Monday, February 03, 2020

11. The Coup: 1953, The CIA, and the Roots of Modern U.S.-Iranian Relations by Ervand Abrahamian

You know things are getting weird here at Olman's Fifty when not only am I reading two non-fiction books in a row, but one of them is actually a serious history book.  One of my best friends did his undergrad thesis on Iranian history and has an excellent shelf of Iranian history books. I've grown more and more interested in the mechanics of British colonialism as it comes up frequently in much of the fiction I read.  I was originally looking for a broad overview of Iranian history in the 19th and 20th centuries (and am still looking for one of Indian history), but when he handed me tome VI of the 7-part Cambridge History of Iran, that was a bit too daunting.  I went with this thinner, more focused book and I am glad I did.

I was completely ignorant of Iranian history leading up to the 1979 revolution.  This book deals specifically with an equally significant upheaval in Iran in the 20th century: the 1953 coup that overthrew Prime Minister Mossadeq who was seen (and still is by many) as the Mahatma Gandhi of Iran.  Mossadeq was working to separate Iranian civil government from the monarchy and more significantly negotiating to wrest control of Iran's oil production from the Anglo-Iranian Oil Company (AIOC) and to nationalize it.  The US and UK worked with various internal oppositions (worked with being a very loose term here) to organize a coup against Mossadeq and return power to the shah. 
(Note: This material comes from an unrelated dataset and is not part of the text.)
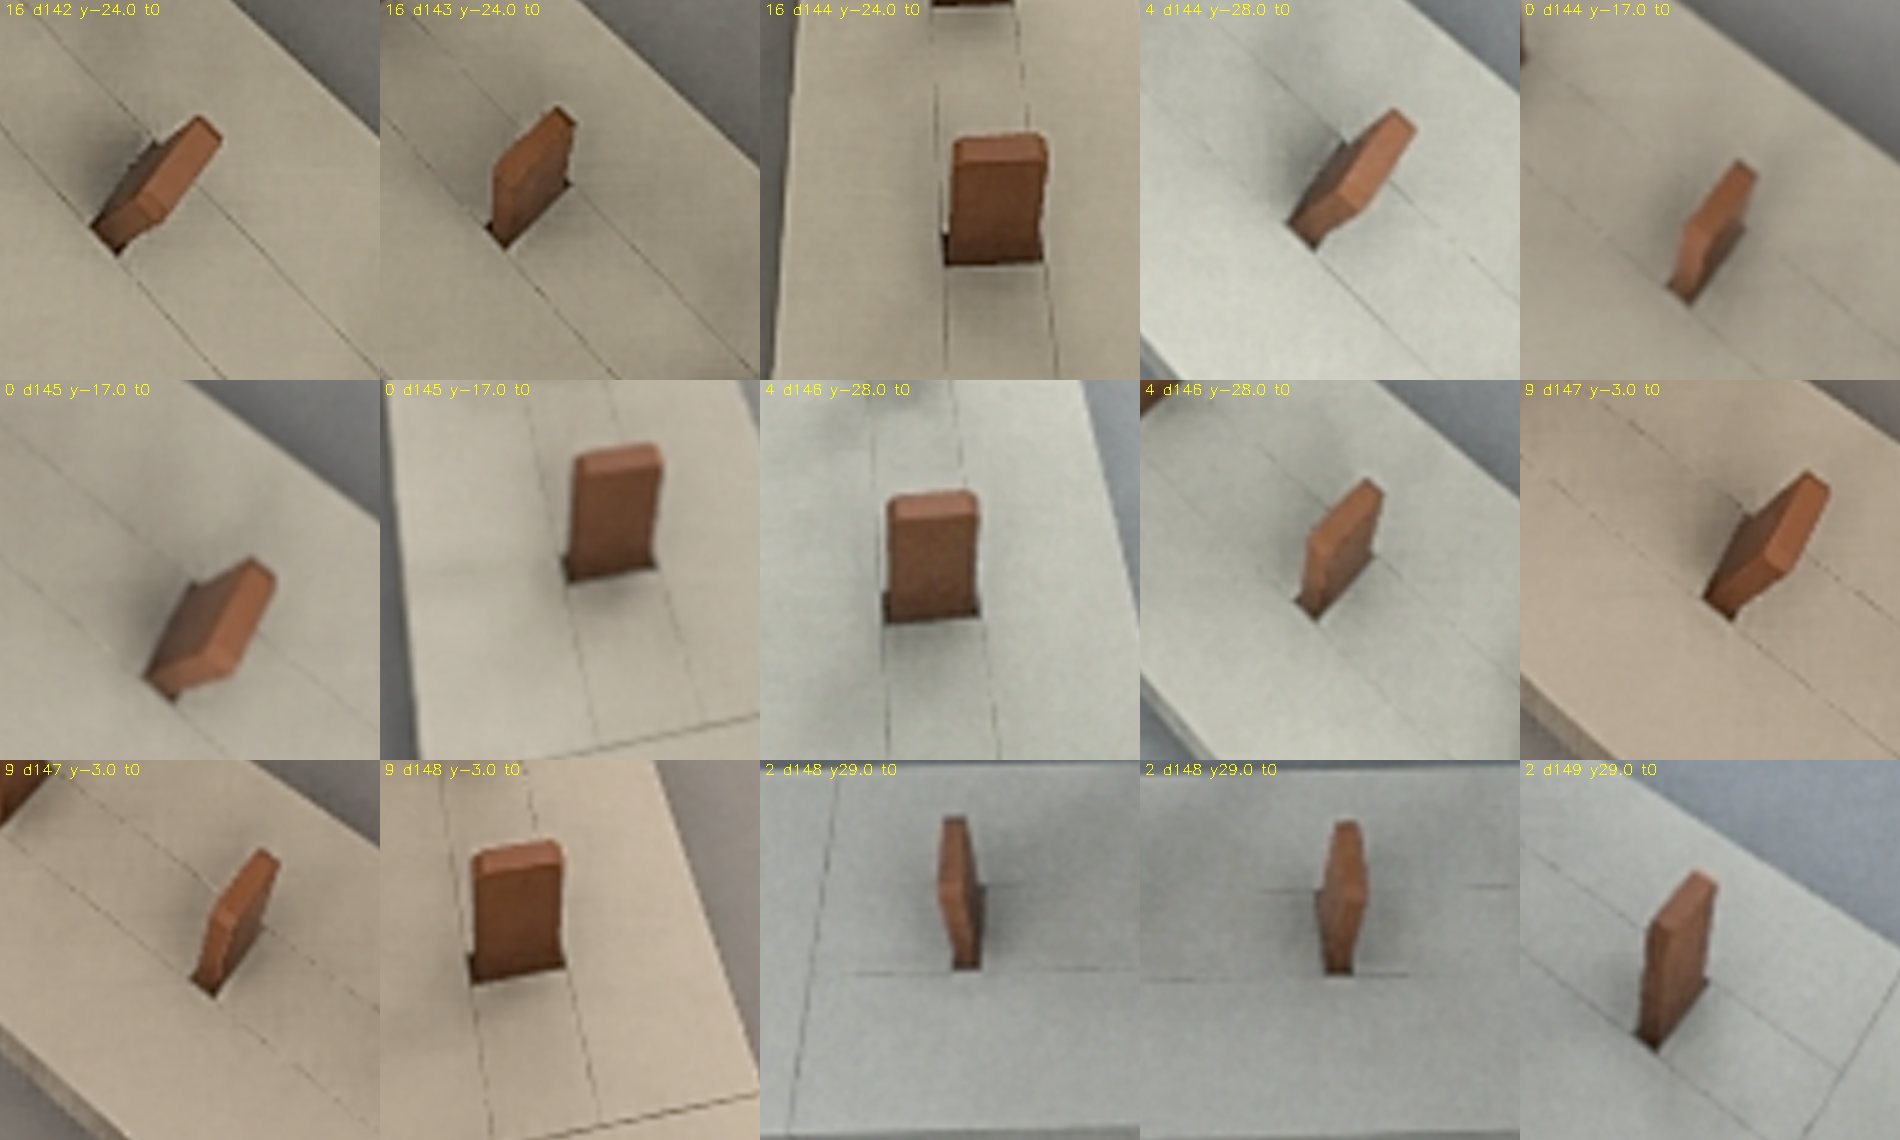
Abrahamian has a very specific thesis, that this coup was not motivated by a fear of communist takeover of Iran by the Soviets, as was the accepted conventional wisdom (and the propaganda line of the US, UK and the oil companies) but rather by the motivation to maintain control of oil production in Iran.  He argues this very convincingly.  A side affect of this argument is also to contradict the media portrayals of Mossadeq as being an crazed ideologue whose inflexibility to any negotiating offers other than nationalizing oil was the real reason for the coup.  From the beginning, Abrahamian argues, the UK and AOIC would never accept total nationalization (meaning loss of control of oil production in Iran).  The U.S. was more flexible at first, but soon changed their mind over fears that Iranian nationalization would then encourage other countries being exploited at the time to follow suit.

At the very end of the book, Abrahamian also lays out how the coup set the stage for the Islamic revolution of 1979. By basically destroying any republican, secular opposition to the shah the only outlet for a very unsatisfied and exploited people (who had once looked to Mossadeq as their saviour) was to their spiritual leaders.

The biggest takeaway for me from this book was how deep and effective was the propaganda in the large media outlets.  Though I have a deep contempt for the New York Times, I always assumed they more or less tried to post some form of objective truth, while always couching it in the editorial safety that would never truly criticize.  At least in the case of the coup, they just printed outright lies, straight from the CIA.  As did the CBC, the Herald-Tribune and pretty much every other mainstream journalistic outlet  Utterly fabricated and racist interpretations of Iran's quest to control its own oil were standard fodder for editorials and articles. The hatred of Iran and its use as a scapegoat by the west has been going on for a long time.  Fake news, indeed.